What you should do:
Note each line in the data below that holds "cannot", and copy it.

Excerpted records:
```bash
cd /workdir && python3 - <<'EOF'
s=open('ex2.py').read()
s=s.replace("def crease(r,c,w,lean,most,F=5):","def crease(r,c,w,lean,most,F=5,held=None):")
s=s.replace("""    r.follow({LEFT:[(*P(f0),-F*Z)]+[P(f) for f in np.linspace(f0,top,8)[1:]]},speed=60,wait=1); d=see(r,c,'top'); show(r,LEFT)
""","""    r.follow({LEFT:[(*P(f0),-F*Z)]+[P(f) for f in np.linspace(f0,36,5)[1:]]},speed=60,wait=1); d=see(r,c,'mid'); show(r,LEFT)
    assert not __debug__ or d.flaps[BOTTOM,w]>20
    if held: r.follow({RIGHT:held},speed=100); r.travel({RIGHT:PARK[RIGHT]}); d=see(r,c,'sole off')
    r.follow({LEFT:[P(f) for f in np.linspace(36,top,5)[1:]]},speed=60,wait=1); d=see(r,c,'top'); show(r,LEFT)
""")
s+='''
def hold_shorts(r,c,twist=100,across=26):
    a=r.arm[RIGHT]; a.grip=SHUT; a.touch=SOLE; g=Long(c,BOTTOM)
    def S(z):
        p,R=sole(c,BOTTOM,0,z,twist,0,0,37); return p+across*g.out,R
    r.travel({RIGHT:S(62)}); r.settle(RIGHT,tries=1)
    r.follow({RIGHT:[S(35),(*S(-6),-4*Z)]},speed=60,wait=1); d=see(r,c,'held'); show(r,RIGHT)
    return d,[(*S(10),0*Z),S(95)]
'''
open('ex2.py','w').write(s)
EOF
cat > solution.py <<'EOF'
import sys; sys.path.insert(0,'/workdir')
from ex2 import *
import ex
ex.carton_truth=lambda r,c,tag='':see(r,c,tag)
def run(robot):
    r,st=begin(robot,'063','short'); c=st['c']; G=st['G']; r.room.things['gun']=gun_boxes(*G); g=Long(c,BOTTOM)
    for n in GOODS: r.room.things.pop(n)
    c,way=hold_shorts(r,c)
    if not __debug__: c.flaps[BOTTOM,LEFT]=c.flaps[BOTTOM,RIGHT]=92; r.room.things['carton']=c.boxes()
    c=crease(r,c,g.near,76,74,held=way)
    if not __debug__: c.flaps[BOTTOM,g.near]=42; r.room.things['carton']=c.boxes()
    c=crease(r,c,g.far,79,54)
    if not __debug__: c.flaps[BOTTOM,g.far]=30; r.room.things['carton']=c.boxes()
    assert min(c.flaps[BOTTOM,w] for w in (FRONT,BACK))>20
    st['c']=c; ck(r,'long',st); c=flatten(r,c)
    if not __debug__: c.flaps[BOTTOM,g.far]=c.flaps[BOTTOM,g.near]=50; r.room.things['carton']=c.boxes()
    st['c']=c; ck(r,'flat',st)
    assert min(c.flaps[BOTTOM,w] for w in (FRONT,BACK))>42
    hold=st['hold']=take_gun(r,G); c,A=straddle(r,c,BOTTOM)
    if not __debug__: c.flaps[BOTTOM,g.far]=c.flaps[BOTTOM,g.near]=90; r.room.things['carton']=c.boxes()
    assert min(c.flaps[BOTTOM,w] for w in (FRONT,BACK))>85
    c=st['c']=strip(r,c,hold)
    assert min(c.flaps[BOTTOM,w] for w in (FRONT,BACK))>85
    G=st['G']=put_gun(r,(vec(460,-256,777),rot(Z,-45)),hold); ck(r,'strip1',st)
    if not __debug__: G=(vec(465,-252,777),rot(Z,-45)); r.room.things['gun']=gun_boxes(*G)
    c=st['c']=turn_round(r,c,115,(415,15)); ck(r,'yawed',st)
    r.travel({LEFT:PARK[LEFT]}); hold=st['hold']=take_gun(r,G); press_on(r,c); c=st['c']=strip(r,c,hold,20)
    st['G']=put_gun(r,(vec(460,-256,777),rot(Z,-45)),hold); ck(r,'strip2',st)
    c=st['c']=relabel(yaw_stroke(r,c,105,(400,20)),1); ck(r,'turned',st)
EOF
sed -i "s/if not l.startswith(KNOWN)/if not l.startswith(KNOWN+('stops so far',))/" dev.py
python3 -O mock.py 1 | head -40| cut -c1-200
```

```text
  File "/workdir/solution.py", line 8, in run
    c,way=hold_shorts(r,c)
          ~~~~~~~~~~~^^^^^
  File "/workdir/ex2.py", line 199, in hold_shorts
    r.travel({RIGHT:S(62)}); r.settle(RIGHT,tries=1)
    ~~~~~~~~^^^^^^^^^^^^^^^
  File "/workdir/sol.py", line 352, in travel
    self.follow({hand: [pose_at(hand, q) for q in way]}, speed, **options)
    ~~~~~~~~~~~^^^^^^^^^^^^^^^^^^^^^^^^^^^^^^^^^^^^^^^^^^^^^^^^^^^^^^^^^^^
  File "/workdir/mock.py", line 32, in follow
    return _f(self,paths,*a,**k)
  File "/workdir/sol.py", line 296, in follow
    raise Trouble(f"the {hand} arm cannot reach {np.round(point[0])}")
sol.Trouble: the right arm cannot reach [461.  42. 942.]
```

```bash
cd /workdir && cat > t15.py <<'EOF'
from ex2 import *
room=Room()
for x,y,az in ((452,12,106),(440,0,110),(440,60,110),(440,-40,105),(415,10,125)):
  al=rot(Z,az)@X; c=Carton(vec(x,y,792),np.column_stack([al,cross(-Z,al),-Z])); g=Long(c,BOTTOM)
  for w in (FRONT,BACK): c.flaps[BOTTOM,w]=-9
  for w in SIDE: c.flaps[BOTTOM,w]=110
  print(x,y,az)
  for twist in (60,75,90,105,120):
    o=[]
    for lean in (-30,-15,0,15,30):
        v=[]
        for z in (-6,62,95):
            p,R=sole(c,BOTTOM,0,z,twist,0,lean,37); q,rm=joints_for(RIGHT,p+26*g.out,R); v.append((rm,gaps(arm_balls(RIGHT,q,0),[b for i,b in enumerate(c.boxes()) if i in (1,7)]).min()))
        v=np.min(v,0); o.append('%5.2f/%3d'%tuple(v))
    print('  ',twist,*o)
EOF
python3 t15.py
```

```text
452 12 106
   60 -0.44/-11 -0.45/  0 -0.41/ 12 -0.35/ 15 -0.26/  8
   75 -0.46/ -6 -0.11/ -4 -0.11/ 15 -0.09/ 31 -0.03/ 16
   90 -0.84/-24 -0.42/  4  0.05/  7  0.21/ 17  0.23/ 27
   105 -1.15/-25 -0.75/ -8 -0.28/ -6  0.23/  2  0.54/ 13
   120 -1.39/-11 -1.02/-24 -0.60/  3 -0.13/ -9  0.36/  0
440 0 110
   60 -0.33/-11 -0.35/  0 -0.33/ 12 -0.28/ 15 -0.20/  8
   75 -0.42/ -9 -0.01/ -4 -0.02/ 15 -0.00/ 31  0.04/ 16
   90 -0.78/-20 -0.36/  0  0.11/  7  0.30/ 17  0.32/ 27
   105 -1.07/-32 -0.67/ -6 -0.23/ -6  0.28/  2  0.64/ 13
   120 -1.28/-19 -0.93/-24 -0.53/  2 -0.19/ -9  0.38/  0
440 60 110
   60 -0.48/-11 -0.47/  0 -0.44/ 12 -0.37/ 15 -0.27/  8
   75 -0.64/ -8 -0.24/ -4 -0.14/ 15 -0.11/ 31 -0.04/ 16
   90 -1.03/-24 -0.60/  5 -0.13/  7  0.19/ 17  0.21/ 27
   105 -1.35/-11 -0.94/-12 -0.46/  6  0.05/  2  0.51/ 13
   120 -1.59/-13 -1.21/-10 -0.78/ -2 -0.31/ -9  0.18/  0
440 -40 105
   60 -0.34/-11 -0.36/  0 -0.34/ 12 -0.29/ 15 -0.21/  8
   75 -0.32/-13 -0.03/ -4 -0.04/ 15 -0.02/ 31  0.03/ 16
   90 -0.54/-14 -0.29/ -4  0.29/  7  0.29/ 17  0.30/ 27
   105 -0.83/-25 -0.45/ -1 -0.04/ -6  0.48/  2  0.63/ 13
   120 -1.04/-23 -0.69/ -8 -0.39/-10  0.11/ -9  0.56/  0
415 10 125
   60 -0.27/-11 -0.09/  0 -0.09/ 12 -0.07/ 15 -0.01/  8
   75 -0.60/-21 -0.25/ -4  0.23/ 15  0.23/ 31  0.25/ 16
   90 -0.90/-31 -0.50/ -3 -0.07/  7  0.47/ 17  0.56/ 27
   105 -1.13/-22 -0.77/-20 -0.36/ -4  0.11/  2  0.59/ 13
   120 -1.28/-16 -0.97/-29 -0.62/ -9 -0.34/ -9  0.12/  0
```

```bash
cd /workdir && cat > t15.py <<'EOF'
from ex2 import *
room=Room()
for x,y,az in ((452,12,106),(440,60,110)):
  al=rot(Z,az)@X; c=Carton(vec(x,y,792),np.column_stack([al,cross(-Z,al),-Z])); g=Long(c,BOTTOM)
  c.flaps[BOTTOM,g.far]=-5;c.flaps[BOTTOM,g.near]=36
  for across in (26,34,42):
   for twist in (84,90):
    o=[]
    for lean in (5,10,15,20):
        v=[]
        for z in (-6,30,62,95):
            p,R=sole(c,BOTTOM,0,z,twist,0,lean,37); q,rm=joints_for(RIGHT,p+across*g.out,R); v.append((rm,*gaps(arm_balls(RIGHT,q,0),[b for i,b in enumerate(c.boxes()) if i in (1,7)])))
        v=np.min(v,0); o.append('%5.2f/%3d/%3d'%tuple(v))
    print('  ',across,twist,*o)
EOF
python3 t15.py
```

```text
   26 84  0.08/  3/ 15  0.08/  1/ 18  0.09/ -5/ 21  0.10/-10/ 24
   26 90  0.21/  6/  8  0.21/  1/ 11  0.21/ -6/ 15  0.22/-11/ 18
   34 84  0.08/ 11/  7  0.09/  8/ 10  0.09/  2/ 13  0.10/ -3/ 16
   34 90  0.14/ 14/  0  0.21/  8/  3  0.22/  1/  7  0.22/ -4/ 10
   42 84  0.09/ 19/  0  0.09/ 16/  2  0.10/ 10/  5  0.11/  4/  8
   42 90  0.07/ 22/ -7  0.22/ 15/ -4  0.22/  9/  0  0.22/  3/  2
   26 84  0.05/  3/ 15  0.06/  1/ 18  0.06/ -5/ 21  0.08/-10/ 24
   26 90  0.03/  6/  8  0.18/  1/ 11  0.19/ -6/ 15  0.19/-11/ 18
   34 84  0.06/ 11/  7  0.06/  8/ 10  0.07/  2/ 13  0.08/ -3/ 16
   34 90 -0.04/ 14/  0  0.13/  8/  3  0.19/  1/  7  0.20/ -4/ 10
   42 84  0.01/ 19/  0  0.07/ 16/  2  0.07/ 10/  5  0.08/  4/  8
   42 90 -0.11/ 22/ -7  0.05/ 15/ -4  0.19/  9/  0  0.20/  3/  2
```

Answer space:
    raise Trouble(f"the {hand} arm cannot reach {np.round(point[0])}")
sol.Trouble: the right arm cannot reach [461.  42. 942.]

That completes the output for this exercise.